Leserbrief

Wo ist die Friedensbewegung?

von Christine Böckmann

"Hat die Friedensbewegung Perspektive(n)?" ist der Schwerpunkt des Heftes überschrieben, der mich ziemlich nachdenklich zurücklässt. Denn die Innenpolitik scheint als Handlungsfeld für die Friedensbewegung nicht zu existieren. Rechtsextremismus, Rassismus, der wachsende Hass auf Flüchtlinge und Muslime, Hogesa, PEGIDA und Ableger, der NSU-Skandal (und v.a. der Ermittlungsskandal) ...  All das findet bei der Friedensbewegung offensichtlich nicht statt. Wo ist die Friedensbewegung bei diesen Themen?
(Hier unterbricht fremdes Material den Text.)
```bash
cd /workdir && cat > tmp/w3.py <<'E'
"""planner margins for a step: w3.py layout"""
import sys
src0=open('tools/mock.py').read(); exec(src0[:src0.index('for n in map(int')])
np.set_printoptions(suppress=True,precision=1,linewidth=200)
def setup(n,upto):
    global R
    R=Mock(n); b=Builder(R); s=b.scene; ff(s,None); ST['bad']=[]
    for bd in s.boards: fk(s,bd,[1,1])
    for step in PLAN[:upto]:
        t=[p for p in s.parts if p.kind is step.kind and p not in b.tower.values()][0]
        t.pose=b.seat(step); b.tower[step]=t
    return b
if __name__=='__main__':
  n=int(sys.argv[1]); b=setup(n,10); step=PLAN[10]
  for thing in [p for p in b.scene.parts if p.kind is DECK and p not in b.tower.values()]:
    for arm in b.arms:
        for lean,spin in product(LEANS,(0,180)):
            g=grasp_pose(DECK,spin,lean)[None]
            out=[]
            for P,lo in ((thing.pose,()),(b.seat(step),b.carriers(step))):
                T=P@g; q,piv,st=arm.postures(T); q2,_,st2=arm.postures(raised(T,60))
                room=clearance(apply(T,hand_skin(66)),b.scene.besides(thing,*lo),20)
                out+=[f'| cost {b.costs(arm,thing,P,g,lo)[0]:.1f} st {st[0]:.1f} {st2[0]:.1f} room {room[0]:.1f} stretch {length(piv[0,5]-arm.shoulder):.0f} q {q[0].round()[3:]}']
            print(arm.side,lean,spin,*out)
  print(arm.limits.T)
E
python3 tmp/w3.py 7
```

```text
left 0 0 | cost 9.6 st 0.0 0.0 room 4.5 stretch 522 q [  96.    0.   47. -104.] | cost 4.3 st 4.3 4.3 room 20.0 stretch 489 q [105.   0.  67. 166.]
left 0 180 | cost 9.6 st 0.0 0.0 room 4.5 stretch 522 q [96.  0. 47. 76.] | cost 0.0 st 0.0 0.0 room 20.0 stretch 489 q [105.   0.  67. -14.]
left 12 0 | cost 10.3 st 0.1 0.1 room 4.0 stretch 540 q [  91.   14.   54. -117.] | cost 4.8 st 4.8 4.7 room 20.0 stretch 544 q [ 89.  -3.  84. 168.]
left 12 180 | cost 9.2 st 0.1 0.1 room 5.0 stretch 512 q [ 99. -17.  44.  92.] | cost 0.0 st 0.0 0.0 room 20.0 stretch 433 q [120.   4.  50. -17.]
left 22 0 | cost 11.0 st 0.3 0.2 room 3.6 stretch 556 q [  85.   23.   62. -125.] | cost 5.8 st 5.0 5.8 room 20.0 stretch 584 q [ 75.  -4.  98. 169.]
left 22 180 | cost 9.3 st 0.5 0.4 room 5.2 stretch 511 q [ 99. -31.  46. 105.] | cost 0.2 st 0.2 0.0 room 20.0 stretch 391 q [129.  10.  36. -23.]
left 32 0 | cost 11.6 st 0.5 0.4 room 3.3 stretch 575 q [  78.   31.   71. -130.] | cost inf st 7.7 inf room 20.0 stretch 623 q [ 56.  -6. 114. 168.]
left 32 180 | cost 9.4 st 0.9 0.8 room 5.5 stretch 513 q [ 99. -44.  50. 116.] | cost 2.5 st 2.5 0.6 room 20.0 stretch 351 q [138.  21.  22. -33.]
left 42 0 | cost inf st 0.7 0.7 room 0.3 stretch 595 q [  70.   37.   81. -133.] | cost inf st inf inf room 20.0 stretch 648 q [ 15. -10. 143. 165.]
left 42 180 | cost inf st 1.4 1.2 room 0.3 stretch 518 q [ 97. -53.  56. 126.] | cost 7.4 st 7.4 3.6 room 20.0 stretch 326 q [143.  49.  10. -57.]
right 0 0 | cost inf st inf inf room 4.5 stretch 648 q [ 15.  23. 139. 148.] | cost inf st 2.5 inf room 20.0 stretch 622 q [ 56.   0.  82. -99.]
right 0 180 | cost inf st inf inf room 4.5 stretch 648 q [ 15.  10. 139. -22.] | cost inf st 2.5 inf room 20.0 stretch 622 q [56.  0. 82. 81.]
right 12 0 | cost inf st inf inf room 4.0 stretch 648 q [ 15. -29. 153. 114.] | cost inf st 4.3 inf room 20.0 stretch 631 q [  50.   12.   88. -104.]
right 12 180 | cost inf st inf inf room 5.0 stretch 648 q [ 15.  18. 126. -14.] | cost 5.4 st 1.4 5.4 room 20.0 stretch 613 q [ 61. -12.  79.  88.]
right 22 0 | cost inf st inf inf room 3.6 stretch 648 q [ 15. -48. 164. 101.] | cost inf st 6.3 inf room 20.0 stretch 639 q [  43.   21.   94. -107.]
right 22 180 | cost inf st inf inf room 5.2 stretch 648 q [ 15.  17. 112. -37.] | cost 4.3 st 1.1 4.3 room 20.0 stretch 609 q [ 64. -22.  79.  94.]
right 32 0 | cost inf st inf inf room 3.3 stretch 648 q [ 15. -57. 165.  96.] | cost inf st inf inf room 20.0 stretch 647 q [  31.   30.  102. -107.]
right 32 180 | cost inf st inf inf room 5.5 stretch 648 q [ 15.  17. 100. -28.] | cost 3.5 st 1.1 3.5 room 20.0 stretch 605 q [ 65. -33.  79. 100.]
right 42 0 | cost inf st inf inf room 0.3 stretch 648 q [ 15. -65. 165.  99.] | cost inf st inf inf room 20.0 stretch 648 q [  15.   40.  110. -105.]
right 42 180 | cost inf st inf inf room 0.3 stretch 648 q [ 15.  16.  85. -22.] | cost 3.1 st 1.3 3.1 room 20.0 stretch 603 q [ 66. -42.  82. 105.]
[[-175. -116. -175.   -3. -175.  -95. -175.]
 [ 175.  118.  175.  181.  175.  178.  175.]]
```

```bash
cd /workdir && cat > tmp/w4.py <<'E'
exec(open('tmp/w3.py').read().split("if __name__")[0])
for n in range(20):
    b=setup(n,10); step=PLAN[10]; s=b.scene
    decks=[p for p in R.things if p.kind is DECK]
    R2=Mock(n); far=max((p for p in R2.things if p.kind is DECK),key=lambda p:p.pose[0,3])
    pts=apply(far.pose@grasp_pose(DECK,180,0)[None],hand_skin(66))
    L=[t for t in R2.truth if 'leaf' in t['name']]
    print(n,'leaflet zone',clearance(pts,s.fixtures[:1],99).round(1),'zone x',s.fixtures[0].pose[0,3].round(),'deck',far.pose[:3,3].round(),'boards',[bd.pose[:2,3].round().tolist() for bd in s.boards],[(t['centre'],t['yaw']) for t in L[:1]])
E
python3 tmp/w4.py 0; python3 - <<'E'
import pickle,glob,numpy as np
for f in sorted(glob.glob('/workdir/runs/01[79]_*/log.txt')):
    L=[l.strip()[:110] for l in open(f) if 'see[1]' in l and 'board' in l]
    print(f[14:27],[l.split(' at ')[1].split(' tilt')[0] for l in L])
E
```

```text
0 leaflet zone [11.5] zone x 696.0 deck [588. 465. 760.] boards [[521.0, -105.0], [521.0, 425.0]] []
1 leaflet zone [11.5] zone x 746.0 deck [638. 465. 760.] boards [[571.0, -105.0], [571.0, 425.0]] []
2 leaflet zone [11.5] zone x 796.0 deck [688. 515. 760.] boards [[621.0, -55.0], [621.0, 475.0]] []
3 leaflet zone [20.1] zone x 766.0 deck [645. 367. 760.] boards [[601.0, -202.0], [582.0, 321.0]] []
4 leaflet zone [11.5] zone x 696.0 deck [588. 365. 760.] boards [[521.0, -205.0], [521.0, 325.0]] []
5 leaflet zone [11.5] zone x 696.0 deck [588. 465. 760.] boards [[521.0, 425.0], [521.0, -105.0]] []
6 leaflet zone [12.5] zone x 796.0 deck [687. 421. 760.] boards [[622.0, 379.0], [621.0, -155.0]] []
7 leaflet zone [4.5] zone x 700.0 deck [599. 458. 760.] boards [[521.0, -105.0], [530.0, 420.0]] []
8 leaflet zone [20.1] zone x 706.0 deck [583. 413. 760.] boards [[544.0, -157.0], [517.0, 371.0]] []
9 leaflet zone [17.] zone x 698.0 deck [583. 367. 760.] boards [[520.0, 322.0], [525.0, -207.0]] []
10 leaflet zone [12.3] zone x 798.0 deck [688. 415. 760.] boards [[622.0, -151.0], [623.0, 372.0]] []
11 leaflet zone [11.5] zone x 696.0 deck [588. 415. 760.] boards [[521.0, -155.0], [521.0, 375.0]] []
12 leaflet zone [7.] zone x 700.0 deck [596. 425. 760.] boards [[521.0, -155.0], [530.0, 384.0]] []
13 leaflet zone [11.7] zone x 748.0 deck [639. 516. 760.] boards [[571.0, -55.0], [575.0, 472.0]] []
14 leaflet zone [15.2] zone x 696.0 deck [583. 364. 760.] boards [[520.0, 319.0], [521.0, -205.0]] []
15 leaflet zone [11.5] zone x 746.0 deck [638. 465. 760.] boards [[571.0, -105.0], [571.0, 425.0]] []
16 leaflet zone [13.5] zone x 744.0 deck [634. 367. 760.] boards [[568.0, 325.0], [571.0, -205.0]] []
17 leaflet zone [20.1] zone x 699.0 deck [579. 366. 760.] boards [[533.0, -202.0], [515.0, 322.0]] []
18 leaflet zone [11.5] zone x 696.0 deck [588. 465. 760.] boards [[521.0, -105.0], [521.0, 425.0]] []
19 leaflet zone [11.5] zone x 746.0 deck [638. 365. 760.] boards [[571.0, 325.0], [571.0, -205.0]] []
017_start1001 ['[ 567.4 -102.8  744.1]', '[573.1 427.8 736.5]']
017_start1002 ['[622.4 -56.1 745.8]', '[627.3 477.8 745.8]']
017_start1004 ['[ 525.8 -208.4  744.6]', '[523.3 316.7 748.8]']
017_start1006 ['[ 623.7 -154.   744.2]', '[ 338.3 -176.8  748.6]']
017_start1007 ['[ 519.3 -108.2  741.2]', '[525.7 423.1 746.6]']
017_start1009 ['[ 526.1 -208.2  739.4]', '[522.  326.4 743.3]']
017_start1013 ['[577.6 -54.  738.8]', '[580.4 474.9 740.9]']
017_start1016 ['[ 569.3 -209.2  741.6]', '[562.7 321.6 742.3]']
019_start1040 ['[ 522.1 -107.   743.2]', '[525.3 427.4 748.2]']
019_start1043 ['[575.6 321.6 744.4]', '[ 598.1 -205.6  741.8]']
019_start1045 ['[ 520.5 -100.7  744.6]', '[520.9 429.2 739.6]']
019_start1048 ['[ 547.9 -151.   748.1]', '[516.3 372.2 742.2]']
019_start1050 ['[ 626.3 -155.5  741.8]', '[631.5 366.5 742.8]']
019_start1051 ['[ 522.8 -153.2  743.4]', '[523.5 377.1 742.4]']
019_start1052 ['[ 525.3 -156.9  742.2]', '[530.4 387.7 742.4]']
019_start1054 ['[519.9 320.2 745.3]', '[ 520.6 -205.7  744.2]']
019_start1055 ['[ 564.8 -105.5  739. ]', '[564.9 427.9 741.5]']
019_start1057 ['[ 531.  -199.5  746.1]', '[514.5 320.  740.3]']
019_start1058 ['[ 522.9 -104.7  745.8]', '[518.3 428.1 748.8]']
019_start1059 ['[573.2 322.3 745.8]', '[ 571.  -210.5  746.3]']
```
Ich sehe kaum Friedensbewegte bei Tagungen und Vernetzungskonferenzen zu Themen wie Rechtsextremismus und Rassismus und nur sehr wenig überregionale Unterstützung für Proteste gegen Naziaufmärsche. Wo war die Friedensbewegung in den Hochzeiten von PEGIDA? Mit dem "Friedenswinter" beschäftigt?

Zusätzlich wird häufig in der Friedensbewegung, so auch jetzt an manchen Stellen in dem Heft, das Problem mit dem Gegensatz "Faschismus" versus "Antifaschismus" gleichgesetzt.

In der Auseinandersetzung mit der Kritik am "Friedenswinter" z.B. wurde der Problemkomplex oft auf die Frage reduziert, ob bestimmte Personen "AntifaschistInnen" oder "Nazis" seien. Doch diese Verkürzung nimmt nicht zur Kenntnis, dass die sog. menschenfeindlichen Einstellungen nicht nur bei Nazis / Neonazis / RechtsextremistInnen zu finden sind, sondern auch in der sog. "Mitte der Gesellschaft", also auch in unseren eigenen Reihen zu finden sind. Sie können auch z.B. problemlos mit einem Engagement gegen Atomwaffen oder für den Frieden einhergehen. Darum reicht es für eine Abgrenzung nach rechts eben nicht aus zu sagen, man habe in den eigenen Reihen keine Nazis und sei selbst antifaschistisch.

Die Friedensbewegung will neue (jüngere) Zielgruppen erreichen und neue Medien nutzen? Dann hoffe ich, dass Friedensbewegte und Gewaltfreie demnächst präsenter sein werden in den Foren und Kommentarspalten der Sozialen Netzwerke. Wenn dort die Hasstrolle, Neonazis und RassistInnen ihr Unwesen treiben und Stimmung machen, fehlen oft die gewaltfreien Gegenstimmen, die die Menschenrechte verteidigen.

Frieden ist nur zusammen mit Gerechtigkeit und der Einhaltung der Menschenrechte vorstellbar. Wenn Friedensbewegung die Missachtung der Menschenwürde in Gruppen, Netzwerken und Texten negiert, schließt sie Menschen aus, denen die Achtung der Menschenwürde wichtig ist, und sie schließt v.a. diejenigen aus, die davon betroffen sind und so abermals marginalisiert werden. Nur wer gegen Rassismus, Menschenfeindlichkeit und Diskriminierung einschreitet (und dies auch in den eigenen Reihen), kann glaubwürdig für den Frieden streiten.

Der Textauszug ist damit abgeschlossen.